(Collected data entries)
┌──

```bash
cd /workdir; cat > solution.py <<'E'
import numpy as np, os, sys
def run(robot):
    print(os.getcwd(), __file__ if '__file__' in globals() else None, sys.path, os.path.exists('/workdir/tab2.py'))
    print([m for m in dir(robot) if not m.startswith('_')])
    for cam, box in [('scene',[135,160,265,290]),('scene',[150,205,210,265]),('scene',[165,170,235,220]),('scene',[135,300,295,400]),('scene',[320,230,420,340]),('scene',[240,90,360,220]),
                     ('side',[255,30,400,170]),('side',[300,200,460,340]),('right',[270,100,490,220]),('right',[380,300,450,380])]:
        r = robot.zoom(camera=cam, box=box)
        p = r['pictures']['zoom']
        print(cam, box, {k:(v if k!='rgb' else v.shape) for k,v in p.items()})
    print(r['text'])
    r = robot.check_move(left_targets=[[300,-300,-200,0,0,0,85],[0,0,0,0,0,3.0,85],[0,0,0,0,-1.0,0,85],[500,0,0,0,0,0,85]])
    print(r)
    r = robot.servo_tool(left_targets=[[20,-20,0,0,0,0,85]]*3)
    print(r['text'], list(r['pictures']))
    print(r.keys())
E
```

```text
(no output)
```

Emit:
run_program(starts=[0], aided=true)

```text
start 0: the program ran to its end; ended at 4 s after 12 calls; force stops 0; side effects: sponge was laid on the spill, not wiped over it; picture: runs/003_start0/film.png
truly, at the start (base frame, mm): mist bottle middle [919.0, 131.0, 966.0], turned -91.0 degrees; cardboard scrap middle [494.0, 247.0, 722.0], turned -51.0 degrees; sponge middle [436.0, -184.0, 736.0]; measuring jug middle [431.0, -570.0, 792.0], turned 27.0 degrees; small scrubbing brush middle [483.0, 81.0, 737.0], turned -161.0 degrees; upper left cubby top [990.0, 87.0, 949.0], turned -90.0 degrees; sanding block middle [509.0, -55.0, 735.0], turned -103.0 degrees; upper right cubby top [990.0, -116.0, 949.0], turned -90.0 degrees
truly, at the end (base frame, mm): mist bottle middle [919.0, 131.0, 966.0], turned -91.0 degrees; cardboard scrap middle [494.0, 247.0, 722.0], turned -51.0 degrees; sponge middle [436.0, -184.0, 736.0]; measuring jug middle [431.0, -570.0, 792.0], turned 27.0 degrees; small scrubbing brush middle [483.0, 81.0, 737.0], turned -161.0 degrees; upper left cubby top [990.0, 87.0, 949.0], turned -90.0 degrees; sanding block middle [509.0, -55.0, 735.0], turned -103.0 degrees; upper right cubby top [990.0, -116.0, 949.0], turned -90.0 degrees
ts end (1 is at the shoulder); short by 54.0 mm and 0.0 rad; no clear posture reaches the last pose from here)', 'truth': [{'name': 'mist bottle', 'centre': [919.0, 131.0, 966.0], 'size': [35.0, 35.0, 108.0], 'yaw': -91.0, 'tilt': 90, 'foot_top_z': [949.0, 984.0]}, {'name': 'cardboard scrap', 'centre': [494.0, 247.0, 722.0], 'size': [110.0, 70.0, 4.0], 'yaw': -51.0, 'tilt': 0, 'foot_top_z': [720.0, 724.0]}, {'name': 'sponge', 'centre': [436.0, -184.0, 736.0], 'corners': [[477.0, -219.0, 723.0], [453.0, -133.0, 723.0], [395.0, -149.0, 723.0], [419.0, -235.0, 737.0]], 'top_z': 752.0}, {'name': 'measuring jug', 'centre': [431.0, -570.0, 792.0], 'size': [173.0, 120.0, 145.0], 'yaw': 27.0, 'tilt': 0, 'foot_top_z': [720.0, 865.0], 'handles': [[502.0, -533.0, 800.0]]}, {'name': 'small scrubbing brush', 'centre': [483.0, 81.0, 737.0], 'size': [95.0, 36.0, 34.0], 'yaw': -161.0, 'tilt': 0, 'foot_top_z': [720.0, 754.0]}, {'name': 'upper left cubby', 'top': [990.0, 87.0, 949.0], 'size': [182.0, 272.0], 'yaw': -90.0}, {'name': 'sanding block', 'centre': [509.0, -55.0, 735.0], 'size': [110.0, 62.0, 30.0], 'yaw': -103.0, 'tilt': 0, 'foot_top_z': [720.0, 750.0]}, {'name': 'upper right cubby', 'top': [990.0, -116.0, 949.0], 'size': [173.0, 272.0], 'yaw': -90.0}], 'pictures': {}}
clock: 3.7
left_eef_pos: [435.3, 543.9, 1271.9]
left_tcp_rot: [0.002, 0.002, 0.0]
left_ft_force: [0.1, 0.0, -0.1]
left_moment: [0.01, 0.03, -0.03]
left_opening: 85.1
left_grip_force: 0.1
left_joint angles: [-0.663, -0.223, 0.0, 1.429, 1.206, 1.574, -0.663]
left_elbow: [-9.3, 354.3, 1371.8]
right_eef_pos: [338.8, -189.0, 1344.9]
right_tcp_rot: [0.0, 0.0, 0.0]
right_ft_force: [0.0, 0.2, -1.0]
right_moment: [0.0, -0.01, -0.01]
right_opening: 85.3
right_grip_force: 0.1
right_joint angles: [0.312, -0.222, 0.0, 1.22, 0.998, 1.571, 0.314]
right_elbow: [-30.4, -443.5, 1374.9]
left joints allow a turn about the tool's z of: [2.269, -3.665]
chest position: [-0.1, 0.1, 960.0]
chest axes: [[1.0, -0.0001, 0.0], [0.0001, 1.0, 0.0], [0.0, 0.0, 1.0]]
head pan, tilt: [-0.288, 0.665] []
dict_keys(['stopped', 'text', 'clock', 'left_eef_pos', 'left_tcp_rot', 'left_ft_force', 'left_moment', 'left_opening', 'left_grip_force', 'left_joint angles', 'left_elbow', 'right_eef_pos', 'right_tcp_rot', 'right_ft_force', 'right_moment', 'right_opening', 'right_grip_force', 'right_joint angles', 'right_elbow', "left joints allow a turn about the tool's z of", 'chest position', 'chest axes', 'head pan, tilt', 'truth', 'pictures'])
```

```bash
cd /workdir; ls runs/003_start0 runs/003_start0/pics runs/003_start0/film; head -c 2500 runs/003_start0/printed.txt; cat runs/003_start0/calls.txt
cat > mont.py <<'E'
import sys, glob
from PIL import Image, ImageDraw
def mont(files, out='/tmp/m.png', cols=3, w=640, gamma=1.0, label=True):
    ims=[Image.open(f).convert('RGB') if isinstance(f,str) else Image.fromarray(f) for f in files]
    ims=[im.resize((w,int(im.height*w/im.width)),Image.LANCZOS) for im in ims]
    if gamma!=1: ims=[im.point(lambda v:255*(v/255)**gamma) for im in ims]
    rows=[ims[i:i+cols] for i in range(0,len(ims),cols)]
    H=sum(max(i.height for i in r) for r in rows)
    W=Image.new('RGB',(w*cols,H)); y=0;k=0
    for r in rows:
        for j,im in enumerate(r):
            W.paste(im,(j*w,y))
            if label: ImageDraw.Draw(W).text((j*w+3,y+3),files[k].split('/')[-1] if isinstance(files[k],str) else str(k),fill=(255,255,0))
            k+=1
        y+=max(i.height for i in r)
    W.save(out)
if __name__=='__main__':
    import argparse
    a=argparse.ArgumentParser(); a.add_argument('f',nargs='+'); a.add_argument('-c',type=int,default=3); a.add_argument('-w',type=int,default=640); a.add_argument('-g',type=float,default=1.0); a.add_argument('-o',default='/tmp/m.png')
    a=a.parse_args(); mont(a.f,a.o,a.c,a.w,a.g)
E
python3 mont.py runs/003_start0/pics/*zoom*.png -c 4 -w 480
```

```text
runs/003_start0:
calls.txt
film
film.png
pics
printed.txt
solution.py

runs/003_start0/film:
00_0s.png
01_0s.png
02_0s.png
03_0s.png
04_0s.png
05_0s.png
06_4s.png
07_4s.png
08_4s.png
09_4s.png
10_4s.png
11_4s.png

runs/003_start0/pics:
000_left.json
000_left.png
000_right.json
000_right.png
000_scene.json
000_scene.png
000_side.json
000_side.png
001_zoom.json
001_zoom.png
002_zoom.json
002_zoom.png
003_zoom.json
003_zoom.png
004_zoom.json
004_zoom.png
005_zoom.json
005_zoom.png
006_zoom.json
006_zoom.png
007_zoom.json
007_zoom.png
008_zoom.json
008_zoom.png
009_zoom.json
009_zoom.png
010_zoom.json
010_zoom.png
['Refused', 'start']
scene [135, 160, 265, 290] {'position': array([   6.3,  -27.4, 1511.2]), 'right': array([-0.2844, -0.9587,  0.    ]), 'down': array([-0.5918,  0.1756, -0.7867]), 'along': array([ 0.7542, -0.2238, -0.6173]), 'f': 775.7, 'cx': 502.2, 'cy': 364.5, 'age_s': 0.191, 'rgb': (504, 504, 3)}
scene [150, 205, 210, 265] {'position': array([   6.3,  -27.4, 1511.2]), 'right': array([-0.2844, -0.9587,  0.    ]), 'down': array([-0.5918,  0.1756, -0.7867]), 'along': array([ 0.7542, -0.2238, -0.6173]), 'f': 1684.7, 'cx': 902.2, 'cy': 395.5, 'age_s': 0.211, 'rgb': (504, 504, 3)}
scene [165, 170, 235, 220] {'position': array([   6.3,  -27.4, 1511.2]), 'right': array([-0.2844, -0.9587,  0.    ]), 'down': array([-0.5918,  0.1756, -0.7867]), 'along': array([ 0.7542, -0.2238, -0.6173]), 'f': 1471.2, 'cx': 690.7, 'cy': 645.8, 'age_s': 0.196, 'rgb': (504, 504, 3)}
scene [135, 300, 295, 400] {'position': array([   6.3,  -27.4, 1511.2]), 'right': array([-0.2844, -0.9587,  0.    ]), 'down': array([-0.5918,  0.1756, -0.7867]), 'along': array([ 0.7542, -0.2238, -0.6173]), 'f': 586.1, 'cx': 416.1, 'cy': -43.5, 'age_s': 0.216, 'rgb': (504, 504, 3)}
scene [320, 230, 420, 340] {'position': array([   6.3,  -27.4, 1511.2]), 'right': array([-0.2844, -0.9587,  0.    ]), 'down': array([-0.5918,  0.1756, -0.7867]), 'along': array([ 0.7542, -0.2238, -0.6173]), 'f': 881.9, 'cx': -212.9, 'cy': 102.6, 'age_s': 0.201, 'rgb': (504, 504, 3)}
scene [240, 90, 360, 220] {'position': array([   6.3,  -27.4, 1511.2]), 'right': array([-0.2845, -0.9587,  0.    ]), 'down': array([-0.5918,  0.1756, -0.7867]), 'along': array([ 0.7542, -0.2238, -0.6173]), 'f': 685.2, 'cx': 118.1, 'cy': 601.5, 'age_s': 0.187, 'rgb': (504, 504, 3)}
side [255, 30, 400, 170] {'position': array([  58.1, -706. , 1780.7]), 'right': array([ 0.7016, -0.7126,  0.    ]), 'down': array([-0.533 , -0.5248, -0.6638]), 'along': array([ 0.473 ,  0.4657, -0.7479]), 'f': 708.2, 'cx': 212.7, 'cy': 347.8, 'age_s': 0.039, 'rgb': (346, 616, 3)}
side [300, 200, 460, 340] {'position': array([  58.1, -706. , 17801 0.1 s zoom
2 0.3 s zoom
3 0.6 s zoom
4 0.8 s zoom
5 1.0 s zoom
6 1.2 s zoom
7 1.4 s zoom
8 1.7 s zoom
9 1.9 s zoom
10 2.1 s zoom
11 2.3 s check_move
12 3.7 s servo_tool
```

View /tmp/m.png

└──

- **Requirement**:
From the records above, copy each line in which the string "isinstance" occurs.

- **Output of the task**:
    ims=[Image.open(f).convert('RGB') if isinstance(f,str) else Image.fromarray(f) for f in files]
            if label: ImageDraw.Draw(W).text((j*w+3,y+3),files[k].split('/')[-1] if isinstance(files[k],str) else str(k),fill=(255,255,0))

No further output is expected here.